Os resultados desta revolução tornaram-se claros pouco antes de Chavéz morrer. Entre 2013 e 2018, a riqueza da Venezuela diminuiu cerca de 50%. A hiperinflação atingiu os 10.000% de taxa de inflação em 2018. Mais de 87% da população está abaixo do limiar da pobreza, com a fome e a subnutrição a afetar uma população em que cada cidadão terá perdido, em média, sete quilos. Mais de 2,3 milhões, cerca de 7% da população, decidiram emigrar. E a corrupção, que sempre existiu desde o início do regime chavista, atingiu praticamente todas as estruturas do poder, incluindo os presidentes Chavéz e Maduro. Hoje, a Venezuela é dos países mais corruptos do mundo, segundo a ONG Transparência Internacional. Basta ler estes três exemplos práticos com origem em Portugal e no caso BES: aqui, aqui e aqui.

Por puro oportunismo, o Bloco aparece hoje a criticar duramente Nicolas Maduro mas se pesquisarmos nesse site fascinante chamado esquerda.net (a página oficial do Bloco de Esquerda, equivalente ao “Avante” do PCP) descobrimos os elogios do BE a Chavez aquando da sua morte em 2013 por ter criado um “modelo de desenvolvimento alternativo” e por uma “ luta muito importante contra o imperialismo e contra o FMI”. Mas também lemos opiniões mirabolantes de dirigentes do Bloco a arrasar a “imprensa mainstream” que “não é imparcial” por relatar as sucessivas ações de Nicolas Maduro para se perpetuar no poder. Aliás, a dirigente Irina Castro não tinha qualquer dúvida em afirmar em agosto de 2017 que a “esquerda” (leia-se a extrema-esquerda) tinha de reconhecer que “a realidade venezuelana neste momento é a de um golpe de estado promovido pelas forças oligarcas translatino-americanas com o desígnio imperialista dos Estados Unidos da América e o apoio da União Europeia.” Como vemos, as mentes conspirativas da velha extrema-esquerda do Verão Quente ainda estão bem vivas no Bloco.

Muito menos jovem mas igualmente outro grande parceiro do Bloco é Jean-Luc Mélenchon, o trotskista que teve 19,58% nas últimas presidenciais francesas. Mélenchon é a cara do Bloco — anti-União Europeia, anti-Nato, defensor da reforma aos 60 anos, da taxação de quase 100% dos salários 20 vezes superiores ao salário médio, da redução do horário de trabalho para 32 horas, etc.
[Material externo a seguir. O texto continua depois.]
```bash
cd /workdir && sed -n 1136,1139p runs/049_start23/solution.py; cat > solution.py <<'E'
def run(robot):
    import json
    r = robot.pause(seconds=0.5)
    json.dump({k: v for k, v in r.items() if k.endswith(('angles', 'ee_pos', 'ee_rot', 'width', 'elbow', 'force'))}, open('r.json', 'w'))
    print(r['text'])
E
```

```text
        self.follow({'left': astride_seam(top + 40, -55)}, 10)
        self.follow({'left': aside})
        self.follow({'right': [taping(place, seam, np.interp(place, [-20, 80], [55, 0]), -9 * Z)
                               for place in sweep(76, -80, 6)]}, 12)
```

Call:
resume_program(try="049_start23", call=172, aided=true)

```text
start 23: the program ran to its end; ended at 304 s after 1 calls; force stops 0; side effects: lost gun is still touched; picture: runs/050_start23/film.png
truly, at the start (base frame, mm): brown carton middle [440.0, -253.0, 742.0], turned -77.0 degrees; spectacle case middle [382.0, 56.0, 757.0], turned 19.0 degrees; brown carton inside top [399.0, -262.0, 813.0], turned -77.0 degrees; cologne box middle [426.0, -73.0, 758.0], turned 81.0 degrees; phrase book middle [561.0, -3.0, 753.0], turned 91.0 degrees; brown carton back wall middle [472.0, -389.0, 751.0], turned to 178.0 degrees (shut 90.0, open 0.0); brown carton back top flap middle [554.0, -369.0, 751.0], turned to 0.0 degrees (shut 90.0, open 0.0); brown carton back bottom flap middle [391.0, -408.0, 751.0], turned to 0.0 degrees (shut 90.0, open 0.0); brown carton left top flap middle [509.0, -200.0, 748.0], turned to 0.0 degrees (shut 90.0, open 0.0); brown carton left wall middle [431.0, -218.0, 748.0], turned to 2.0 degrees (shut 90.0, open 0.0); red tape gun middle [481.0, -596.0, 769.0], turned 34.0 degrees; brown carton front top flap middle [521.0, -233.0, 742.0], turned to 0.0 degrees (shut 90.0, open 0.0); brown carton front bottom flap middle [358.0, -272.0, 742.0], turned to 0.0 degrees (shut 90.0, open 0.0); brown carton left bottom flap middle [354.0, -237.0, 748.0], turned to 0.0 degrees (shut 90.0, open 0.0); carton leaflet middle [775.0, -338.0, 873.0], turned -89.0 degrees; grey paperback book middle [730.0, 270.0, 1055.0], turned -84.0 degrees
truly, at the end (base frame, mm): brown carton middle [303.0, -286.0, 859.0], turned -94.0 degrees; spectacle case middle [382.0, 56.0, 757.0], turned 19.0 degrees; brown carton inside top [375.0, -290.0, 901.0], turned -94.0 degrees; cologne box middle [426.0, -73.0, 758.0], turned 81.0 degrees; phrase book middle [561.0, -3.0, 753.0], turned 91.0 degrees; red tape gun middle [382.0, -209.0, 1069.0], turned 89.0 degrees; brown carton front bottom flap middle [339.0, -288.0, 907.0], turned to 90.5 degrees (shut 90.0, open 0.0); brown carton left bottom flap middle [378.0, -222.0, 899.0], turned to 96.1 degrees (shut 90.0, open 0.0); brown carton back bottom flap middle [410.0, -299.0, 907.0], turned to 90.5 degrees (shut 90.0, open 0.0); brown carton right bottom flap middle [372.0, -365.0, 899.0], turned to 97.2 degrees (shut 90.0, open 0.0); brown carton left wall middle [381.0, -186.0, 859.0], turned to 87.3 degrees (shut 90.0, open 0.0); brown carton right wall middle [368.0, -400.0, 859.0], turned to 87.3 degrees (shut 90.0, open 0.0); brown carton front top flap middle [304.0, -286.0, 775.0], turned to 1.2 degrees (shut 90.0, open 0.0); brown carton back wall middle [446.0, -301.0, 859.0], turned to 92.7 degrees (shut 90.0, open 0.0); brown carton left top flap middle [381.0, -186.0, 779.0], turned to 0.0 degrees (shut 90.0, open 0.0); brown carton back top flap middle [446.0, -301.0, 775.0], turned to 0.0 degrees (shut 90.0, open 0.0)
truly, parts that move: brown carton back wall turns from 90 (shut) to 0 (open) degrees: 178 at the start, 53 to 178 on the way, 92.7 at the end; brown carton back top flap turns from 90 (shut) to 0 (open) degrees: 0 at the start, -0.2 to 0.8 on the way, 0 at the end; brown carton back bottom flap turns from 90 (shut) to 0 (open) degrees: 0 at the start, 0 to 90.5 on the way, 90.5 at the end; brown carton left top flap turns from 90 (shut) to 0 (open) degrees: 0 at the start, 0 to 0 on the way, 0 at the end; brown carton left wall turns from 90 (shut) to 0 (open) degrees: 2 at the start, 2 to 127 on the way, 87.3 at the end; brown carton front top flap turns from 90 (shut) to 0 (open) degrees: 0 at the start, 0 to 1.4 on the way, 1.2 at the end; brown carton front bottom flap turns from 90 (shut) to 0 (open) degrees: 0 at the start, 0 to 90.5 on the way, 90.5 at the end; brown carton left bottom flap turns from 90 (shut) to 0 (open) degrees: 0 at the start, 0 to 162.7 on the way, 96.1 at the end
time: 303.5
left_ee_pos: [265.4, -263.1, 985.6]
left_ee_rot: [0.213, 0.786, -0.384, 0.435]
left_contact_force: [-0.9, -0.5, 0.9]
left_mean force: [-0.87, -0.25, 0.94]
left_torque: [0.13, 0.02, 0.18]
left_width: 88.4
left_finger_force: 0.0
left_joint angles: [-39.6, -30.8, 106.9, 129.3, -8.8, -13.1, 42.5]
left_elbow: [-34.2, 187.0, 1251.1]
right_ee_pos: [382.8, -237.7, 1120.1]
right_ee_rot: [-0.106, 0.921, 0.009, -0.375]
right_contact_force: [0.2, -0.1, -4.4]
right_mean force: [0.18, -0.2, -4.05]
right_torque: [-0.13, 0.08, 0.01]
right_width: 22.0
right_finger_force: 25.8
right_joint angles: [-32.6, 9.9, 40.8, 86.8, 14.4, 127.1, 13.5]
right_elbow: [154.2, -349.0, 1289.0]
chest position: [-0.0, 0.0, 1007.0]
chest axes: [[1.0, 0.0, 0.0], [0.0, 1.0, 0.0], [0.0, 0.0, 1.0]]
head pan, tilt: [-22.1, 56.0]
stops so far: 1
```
E foi também um grande defensor do regime venezuelano e do ex-presidente Rafael Correa (Equador) — que que está a ser investigado por suspeitas de corrupção por alegadamente ter recebido luvas da construtora brasileira Odebrecht. Vale a pena ler este artigo escrito por Mélenchon a propósito das críticas que jornais franceses faziam em 2012 a Rafael Correa, que tinha permitido a Julian Assange um refúgio na embaixada equatoriana de Londres, para percebermos o fanatismo e a noção de liberdade de imprensa de um dos grandes amigos do Bloco.

4. Conclusão. Não, o Bloco de Esquerda não é um partido de esquerda radical. É um partido de extrema-esquerda que quer destruir o capitalismo (e não reformá-lo), que vê o mercado como algo que destrói as relações humanas, que apenas vê o Estado como o único proprietário legítimo para promover um progresso económico igualitário e efetivo, que diz defender a democracia multipartidária mas que se recusa a ver legitimidade política em qualquer outra ideia ideológica que não seja marxismo. E que promove a intolerância política contra quem não comunga das suas ideias.

Percebe-se a intenção de Catarina Martins: posicionar o Bloco como um partido mais moderado e menos ortodoxo que o PCP. Mas certo é que tal posicionamento está única e exclusivamente relacionado com “experiências concretas e internacionais”, como diz a líder do Bloco. Veja-se o caso da Venezuela, por exemplo. Se por razões de coerência e ortodoxia política, o PCP continua a apoiar o regime chavista, o Bloco deixou de apoiar por puro oportunismo político. O Bloco não renega o seu apoio original nem as ideias da revolução bolivariana. Renega os resultados da fome, da pobreza extrema e da destruição da economia venezuelana que eram mais do que previsíveis face ao que o BE também defende para Portugal: a nacionalização dos principais sectores de atividade económica do país. Por que razão os resultados serão diferentes em Portugal do que foram na Venezuela — e do que foram em todos os países onde as teorias marxistas foram aplicadas?